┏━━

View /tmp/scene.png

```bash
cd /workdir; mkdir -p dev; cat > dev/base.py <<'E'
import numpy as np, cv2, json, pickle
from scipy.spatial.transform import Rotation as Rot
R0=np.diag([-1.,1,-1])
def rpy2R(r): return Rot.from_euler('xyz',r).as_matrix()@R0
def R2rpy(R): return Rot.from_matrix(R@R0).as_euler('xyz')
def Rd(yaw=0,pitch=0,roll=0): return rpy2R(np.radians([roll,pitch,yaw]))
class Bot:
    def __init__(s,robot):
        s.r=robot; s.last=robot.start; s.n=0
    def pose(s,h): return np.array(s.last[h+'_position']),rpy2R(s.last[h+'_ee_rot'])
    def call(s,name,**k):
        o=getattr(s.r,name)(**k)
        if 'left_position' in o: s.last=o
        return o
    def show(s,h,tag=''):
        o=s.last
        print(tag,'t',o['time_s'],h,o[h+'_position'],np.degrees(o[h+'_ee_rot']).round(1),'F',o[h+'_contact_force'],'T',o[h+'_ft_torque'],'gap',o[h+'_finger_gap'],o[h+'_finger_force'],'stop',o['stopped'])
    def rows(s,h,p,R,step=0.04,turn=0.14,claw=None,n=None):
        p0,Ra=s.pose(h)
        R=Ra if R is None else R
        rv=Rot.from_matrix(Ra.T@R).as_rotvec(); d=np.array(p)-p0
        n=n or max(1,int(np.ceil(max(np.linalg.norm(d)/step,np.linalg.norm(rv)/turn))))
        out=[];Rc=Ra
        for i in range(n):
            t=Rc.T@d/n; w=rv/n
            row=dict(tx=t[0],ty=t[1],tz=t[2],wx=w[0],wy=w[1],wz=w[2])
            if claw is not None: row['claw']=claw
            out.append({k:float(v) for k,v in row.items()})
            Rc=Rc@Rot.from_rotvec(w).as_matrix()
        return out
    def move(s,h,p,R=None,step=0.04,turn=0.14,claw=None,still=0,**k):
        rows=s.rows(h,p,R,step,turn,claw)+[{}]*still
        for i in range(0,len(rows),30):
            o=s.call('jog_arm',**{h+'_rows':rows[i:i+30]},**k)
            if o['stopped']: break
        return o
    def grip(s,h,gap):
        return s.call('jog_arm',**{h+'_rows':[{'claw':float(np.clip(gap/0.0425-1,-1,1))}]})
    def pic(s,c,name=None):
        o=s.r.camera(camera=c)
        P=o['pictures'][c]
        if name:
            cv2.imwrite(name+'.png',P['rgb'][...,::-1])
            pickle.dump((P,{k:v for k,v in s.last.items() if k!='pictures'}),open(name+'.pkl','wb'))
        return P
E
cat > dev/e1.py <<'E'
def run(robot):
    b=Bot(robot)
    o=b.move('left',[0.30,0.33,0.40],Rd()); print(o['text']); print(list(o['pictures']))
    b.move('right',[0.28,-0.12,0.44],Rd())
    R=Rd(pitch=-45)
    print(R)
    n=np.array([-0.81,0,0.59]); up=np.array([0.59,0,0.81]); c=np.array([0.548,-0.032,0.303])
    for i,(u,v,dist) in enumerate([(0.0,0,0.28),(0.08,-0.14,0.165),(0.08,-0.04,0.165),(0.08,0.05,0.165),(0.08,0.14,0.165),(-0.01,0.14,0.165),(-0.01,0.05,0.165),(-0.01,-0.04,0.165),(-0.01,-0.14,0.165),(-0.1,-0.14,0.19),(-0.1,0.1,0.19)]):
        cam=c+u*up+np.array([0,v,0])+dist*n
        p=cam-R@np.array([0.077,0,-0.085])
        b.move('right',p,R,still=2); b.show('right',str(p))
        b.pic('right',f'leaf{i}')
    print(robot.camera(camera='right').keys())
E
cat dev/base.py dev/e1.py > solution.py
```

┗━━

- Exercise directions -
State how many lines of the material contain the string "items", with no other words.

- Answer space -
2